Of course you can present an impulse to a woofer and check its transient response, which will be awfull. But since in real music reproduction the woofer never is asked to reproduce the impuls, the point is moot.

There probably is a phase shift between the woofer driving voltage and it's acoustical output because of the inductive nature of the voice coil (neglecting for the moment the xover part), but a good enclosure present a largely resistive load to the woofer, so the phaseshift may be very small. Not being a speaker expert, maybe some of the cognoscienty in this forum can answer that.

Jan Didden

BTW Great-looking speakers! Are those mid/tweeters Jordans?
 
janneman said:
I'm not sure I understand the question, Steve.
Don't worry Jan, I'm just playing Devil's Advocate. I'm still having difficulty with the concept that the acceleration/deceleration ability of bass drivers has no relevance to the sound, although I accept your point that the woofer is not required to produce an impulse (unless it's a full-range driver).

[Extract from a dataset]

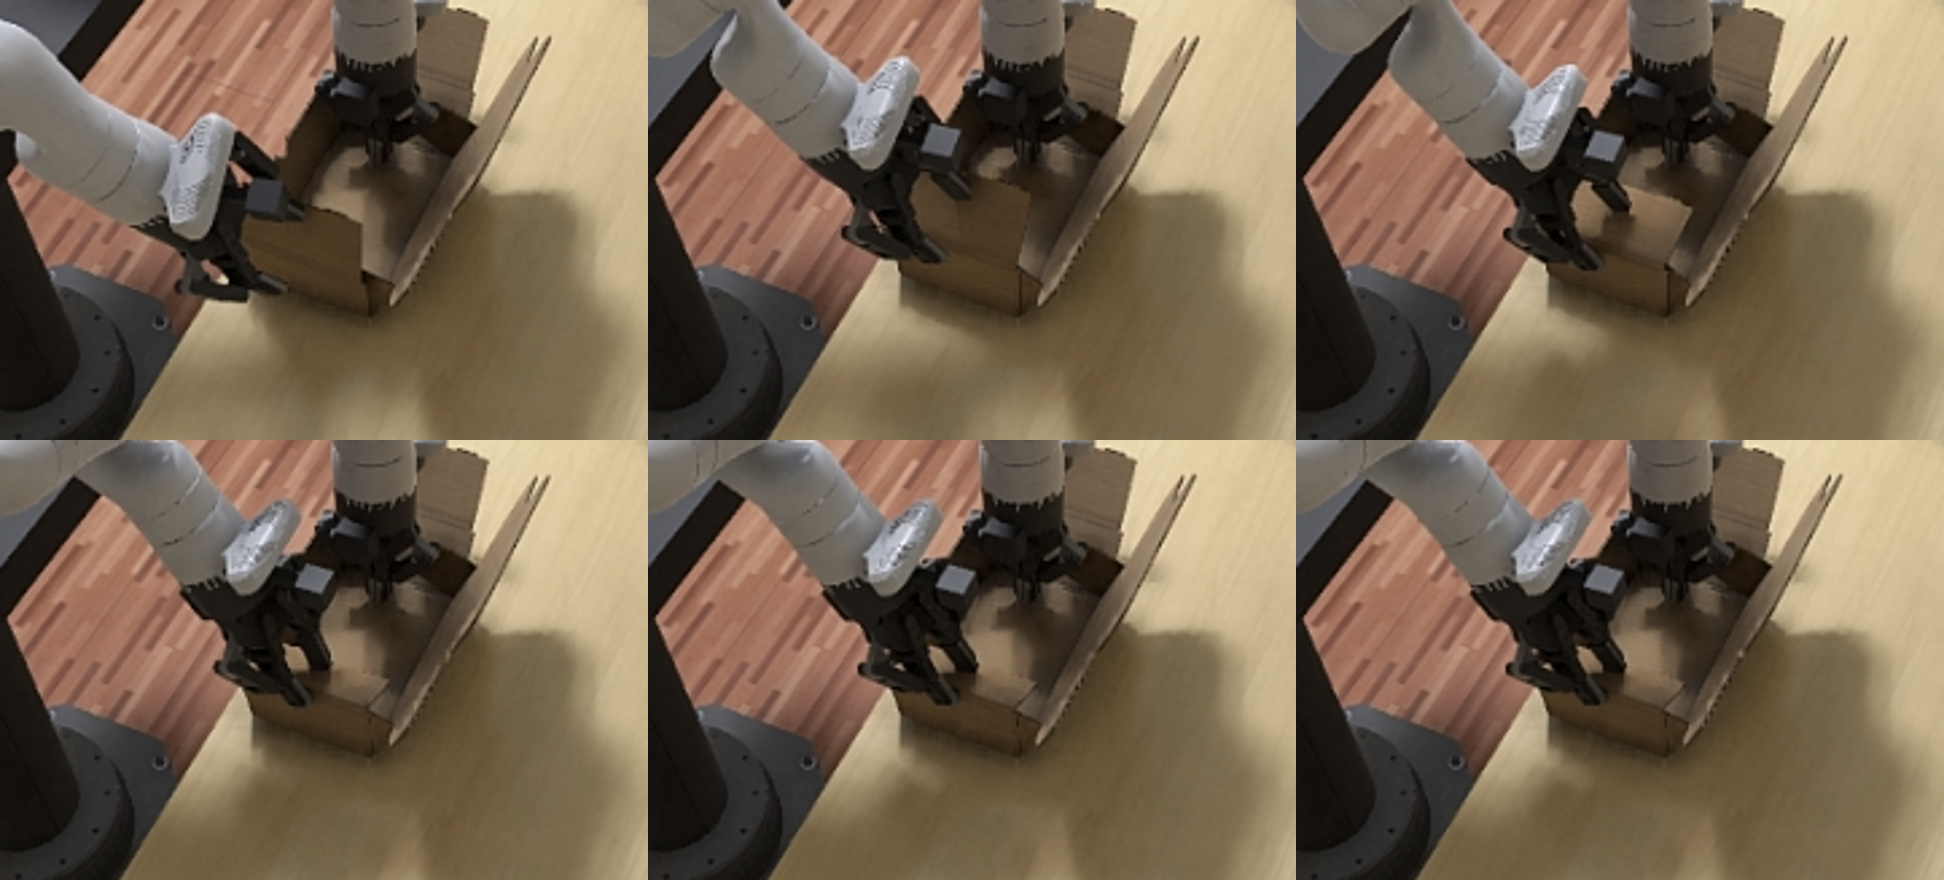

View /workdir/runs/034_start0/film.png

So let me put forward another hypothetical, and see if someone can help me understand this ...

OK, we've got two woofers that carry the range from 20Hz to 1,000Hz. Without a crossover, one would fall off at around 1,500Hz, the other at 5,000Hz.

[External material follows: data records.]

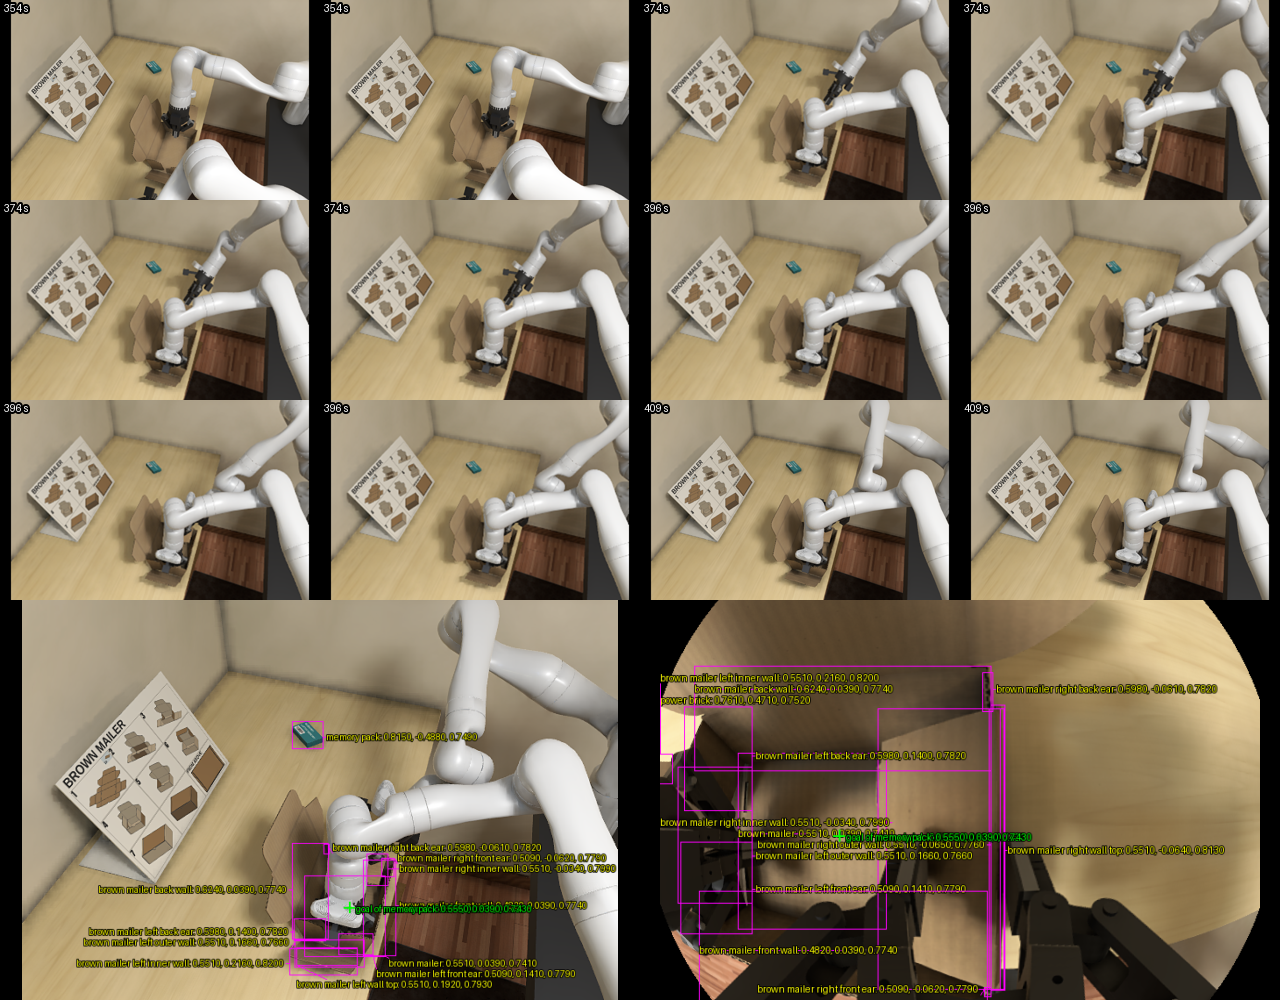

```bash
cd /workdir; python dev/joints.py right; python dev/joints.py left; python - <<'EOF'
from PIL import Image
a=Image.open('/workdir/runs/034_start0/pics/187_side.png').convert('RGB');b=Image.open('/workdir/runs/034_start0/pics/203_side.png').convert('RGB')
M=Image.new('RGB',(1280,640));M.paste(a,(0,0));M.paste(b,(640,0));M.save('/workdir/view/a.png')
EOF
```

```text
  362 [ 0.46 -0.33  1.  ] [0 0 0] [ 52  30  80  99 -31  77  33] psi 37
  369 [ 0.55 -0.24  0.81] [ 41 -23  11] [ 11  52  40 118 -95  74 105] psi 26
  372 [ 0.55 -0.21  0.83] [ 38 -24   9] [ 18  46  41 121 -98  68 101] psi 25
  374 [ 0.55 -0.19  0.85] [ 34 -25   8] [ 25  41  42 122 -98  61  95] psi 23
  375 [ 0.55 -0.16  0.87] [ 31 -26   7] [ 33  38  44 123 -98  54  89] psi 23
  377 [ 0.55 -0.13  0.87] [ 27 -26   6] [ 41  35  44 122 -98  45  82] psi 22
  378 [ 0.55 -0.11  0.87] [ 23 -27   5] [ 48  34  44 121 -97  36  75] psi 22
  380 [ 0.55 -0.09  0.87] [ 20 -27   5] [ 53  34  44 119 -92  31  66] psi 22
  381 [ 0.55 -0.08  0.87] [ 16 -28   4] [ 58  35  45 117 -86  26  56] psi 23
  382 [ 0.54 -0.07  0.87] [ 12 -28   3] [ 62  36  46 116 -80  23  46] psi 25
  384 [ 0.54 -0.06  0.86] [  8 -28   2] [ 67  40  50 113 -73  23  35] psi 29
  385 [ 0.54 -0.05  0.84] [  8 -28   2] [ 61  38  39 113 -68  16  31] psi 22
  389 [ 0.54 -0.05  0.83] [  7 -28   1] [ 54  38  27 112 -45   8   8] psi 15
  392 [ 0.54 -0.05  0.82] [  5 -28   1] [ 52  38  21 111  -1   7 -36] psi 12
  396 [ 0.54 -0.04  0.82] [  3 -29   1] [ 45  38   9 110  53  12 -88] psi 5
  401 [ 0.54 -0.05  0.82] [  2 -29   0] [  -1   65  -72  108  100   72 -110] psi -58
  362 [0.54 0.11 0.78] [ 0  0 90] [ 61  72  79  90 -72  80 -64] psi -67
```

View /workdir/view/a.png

Is there no situation where the difference in transient response of these two units can be detected (in their working range of 20-1000)?

BTW Great-looking speakers! Are those mid/tweeters Jordans?
Thanks Jan. Hopefully others on this forum will be able to audition them soon so we can have opinions on the sound quality other than mine.

The drive-units are Bandors. They have a free-air resonance of 65Hz and will go beyond 20kHz. I do like a speaker without a crossover in the mid-range.